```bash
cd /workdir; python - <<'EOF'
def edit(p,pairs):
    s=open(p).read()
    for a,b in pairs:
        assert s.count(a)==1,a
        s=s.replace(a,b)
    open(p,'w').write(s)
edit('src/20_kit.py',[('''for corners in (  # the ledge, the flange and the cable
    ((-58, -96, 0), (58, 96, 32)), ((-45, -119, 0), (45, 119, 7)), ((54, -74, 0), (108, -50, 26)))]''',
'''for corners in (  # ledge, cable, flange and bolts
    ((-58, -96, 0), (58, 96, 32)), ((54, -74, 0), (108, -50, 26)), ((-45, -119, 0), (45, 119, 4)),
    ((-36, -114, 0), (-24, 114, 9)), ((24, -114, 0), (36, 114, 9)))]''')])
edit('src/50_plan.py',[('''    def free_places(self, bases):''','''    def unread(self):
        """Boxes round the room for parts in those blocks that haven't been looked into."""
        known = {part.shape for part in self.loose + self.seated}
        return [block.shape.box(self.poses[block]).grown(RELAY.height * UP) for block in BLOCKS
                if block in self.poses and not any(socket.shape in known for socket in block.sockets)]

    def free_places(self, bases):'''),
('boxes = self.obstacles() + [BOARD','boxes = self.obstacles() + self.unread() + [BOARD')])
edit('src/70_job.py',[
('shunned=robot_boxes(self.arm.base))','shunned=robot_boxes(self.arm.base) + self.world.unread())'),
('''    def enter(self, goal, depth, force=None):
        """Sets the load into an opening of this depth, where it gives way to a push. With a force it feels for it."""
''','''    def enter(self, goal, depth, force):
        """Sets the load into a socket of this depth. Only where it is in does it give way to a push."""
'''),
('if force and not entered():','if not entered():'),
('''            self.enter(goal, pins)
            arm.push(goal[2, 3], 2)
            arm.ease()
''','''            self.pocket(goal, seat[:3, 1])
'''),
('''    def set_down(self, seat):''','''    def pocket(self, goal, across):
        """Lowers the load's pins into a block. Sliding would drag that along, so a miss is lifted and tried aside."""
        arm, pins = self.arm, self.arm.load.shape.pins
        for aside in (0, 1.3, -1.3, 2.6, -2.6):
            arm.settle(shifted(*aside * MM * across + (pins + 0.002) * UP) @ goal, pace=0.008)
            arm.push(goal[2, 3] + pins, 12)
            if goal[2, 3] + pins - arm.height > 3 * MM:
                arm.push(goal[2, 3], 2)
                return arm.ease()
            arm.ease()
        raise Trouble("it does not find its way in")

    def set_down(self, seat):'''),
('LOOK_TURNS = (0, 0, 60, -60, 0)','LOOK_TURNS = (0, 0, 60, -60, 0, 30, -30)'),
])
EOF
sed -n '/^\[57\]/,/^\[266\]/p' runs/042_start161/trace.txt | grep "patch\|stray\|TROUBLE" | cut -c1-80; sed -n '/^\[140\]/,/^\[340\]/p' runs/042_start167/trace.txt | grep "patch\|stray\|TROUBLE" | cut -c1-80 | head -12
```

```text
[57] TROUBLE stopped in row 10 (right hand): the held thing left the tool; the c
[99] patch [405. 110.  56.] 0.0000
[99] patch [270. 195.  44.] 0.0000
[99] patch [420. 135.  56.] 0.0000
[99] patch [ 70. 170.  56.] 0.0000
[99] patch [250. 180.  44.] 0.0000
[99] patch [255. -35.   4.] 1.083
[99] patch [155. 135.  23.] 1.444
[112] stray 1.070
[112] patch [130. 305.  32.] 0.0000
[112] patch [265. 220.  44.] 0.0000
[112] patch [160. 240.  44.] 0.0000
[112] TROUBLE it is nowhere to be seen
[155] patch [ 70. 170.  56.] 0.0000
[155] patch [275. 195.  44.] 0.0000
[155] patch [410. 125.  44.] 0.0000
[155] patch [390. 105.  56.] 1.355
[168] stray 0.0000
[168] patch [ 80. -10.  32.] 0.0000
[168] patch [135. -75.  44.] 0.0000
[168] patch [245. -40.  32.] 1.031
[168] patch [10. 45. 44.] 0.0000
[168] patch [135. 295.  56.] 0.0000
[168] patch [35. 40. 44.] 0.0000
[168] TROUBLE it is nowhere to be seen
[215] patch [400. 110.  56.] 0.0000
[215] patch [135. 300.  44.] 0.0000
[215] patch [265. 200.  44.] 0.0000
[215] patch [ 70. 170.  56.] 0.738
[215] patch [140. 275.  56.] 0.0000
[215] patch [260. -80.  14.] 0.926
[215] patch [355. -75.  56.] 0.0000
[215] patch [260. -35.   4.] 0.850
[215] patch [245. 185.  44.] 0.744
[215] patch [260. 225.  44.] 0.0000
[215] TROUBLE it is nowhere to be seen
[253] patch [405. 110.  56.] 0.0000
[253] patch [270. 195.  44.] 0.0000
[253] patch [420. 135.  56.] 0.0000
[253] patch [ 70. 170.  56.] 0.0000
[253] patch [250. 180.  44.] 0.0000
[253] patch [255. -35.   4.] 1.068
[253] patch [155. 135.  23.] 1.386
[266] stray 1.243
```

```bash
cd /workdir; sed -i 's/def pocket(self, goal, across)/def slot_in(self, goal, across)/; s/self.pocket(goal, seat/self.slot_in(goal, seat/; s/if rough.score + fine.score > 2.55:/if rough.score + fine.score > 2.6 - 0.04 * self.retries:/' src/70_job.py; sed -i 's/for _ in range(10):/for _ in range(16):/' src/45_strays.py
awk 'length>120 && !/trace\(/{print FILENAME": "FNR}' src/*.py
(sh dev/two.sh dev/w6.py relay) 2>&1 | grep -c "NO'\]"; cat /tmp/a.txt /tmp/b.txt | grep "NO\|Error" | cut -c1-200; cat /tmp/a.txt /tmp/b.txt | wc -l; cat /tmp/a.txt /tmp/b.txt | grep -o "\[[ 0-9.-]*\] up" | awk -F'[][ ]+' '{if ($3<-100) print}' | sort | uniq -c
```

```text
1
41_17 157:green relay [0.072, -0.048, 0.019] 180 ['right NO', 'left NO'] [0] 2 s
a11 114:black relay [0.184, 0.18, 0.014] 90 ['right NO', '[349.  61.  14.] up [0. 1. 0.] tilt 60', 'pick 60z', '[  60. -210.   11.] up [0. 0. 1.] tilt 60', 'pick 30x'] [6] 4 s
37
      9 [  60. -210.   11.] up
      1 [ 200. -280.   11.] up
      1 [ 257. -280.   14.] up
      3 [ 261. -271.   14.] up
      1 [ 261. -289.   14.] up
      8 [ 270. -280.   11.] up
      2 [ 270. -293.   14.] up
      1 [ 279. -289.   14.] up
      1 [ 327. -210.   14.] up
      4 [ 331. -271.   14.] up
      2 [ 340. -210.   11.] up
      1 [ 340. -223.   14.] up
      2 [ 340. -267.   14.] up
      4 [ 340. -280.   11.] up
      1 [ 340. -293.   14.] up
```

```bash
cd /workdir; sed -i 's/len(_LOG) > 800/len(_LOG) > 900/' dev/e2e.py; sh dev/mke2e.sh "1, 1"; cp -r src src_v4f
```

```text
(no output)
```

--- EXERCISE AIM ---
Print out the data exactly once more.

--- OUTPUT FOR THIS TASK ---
```bash
cd /workdir; python - <<'EOF'
def edit(p,pairs):
    s=open(p).read()
    for a,b in pairs:
        assert s.count(a)==1,a
        s=s.replace(a,b)
    open(p,'w').write(s)
edit('src/20_kit.py',[('''for corners in (  # the ledge, the flange and the cable
    ((-58, -96, 0), (58, 96, 32)), ((-45, -119, 0), (45, 119, 7)), ((54, -74, 0), (108, -50, 26)))]''',
'''for corners in (  # ledge, cable, flange and bolts
    ((-58, -96, 0), (58, 96, 32)), ((54, -74, 0), (108, -50, 26)), ((-45, -119, 0), (45, 119, 4)),
    ((-36, -114, 0), (-24, 114, 9)), ((24, -114, 0), (36, 114, 9)))]''')])
edit('src/50_plan.py',[('''    def free_places(self, bases):''','''    def unread(self):
        """Boxes round the room for parts in those blocks that haven't been looked into."""
        known = {part.shape for part in self.loose + self.seated}
        return [block.shape.box(self.poses[block]).grown(RELAY.height * UP) for block in BLOCKS
                if block in self.poses and not any(socket.shape in known for socket in block.sockets)]

    def free_places(self, bases):'''),
('boxes = self.obstacles() + [BOARD','boxes = self.obstacles() + self.unread() + [BOARD')])
edit('src/70_job.py',[
('shunned=robot_boxes(self.arm.base))','shunned=robot_boxes(self.arm.base) + self.world.unread())'),
('''    def enter(self, goal, depth, force=None):
        """Sets the load into an opening of this depth, where it gives way to a push. With a force it feels for it."""
''','''    def enter(self, goal, depth, force):
        """Sets the load into a socket of this depth. Only where it is in does it give way to a push."""
'''),
('if force and not entered():','if not entered():'),
('''            self.enter(goal, pins)
            arm.push(goal[2, 3], 2)
            arm.ease()
''','''            self.pocket(goal, seat[:3, 1])
'''),
('''    def set_down(self, seat):''','''    def pocket(self, goal, across):
        """Lowers the load's pins into a block. Sliding would drag that along, so a miss is lifted and tried aside."""
        arm, pins = self.arm, self.arm.load.shape.pins
        for aside in (0, 1.3, -1.3, 2.6, -2.6):
            arm.settle(shifted(*aside * MM * across + (pins + 0.002) * UP) @ goal, pace=0.008)
            arm.push(goal[2, 3] + pins, 12)
            if goal[2, 3] + pins - arm.height > 3 * MM:
                arm.push(goal[2, 3], 2)
                return arm.ease()
            arm.ease()
        raise Trouble("it does not find its way in")

    def set_down(self, seat):'''),
('LOOK_TURNS = (0, 0, 60, -60, 0)','LOOK_TURNS = (0, 0, 60, -60, 0, 30, -30)'),
])
EOF
sed -n '/^\[57\]/,/^\[266\]/p' runs/042_start161/trace.txt | grep "patch\|stray\|TROUBLE" | cut -c1-80; sed -n '/^\[140\]/,/^\[340\]/p' runs/042_start167/trace.txt | grep "patch\|stray\|TROUBLE" | cut -c1-80 | head -12
```

```text
[57] TROUBLE stopped in row 10 (right hand): the held thing left the tool; the c
[99] patch [405. 110.  56.] 0.0000
[99] patch [270. 195.  44.] 0.0000
[99] patch [420. 135.  56.] 0.0000
[99] patch [ 70. 170.  56.] 0.0000
[99] patch [250. 180.  44.] 0.0000
[99] patch [255. -35.   4.] 1.083
[99] patch [155. 135.  23.] 1.444
[112] stray 1.070
[112] patch [130. 305.  32.] 0.0000
[112] patch [265. 220.  44.] 0.0000
[112] patch [160. 240.  44.] 0.0000
[112] TROUBLE it is nowhere to be seen
[155] patch [ 70. 170.  56.] 0.0000
[155] patch [275. 195.  44.] 0.0000
[155] patch [410. 125.  44.] 0.0000
[155] patch [390. 105.  56.] 1.355
[168] stray 0.0000
[168] patch [ 80. -10.  32.] 0.0000
[168] patch [135. -75.  44.] 0.0000
[168] patch [245. -40.  32.] 1.031
[168] patch [10. 45. 44.] 0.0000
[168] patch [135. 295.  56.] 0.0000
[168] patch [35. 40. 44.] 0.0000
[168] TROUBLE it is nowhere to be seen
[215] patch [400. 110.  56.] 0.0000
[215] patch [135. 300.  44.] 0.0000
[215] patch [265. 200.  44.] 0.0000
[215] patch [ 70. 170.  56.] 0.738
[215] patch [140. 275.  56.] 0.0000
[215] patch [260. -80.  14.] 0.926
[215] patch [355. -75.  56.] 0.0000
[215] patch [260. -35.   4.] 0.850
[215] patch [245. 185.  44.] 0.744
[215] patch [260. 225.  44.] 0.0000
[215] TROUBLE it is nowhere to be seen
[253] patch [405. 110.  56.] 0.0000
[253] patch [270. 195.  44.] 0.0000
[253] patch [420. 135.  56.] 0.0000
[253] patch [ 70. 170.  56.] 0.0000
[253] patch [250. 180.  44.] 0.0000
[253] patch [255. -35.   4.] 1.068
[253] patch [155. 135.  23.] 1.386
[266] stray 1.243
```

```bash
cd /workdir; sed -i 's/def pocket(self, goal, across)/def slot_in(self, goal, across)/; s/self.pocket(goal, seat/self.slot_in(goal, seat/; s/if rough.score + fine.score > 2.55:/if rough.score + fine.score > 2.6 - 0.04 * self.retries:/' src/70_job.py; sed -i 's/for _ in range(10):/for _ in range(16):/' src/45_strays.py
awk 'length>120 && !/trace\(/{print FILENAME": "FNR}' src/*.py
(sh dev/two.sh dev/w6.py relay) 2>&1 | grep -c "NO'\]"; cat /tmp/a.txt /tmp/b.txt | grep "NO\|Error" | cut -c1-200; cat /tmp/a.txt /tmp/b.txt | wc -l; cat /tmp/a.txt /tmp/b.txt | grep -o "\[[ 0-9.-]*\] up" | awk -F'[][ ]+' '{if ($3<-100) print}' | sort | uniq -c
```

```text
1
41_17 157:green relay [0.072, -0.048, 0.019] 180 ['right NO', 'left NO'] [0] 2 s
a11 114:black relay [0.184, 0.18, 0.014] 90 ['right NO', '[349.  61.  14.] up [0. 1. 0.] tilt 60', 'pick 60z', '[  60. -210.   11.] up [0. 0. 1.] tilt 60', 'pick 30x'] [6] 4 s
37
      9 [  60. -210.   11.] up
      1 [ 200. -280.   11.] up
      1 [ 257. -280.   14.] up
      3 [ 261. -271.   14.] up
      1 [ 261. -289.   14.] up
      8 [ 270. -280.   11.] up
      2 [ 270. -293.   14.] up
      1 [ 279. -289.   14.] up
      1 [ 327. -210.   14.] up
      4 [ 331. -271.   14.] up
      2 [ 340. -210.   11.] up
      1 [ 340. -223.   14.] up
      2 [ 340. -267.   14.] up
      4 [ 340. -280.   11.] up
      1 [ 340. -293.   14.] up
```

```bash
cd /workdir; sed -i 's/len(_LOG) > 800/len(_LOG) > 900/' dev/e2e.py; sh dev/mke2e.sh "1, 1"; cp -r src src_v4f
```

```text
(no output)
```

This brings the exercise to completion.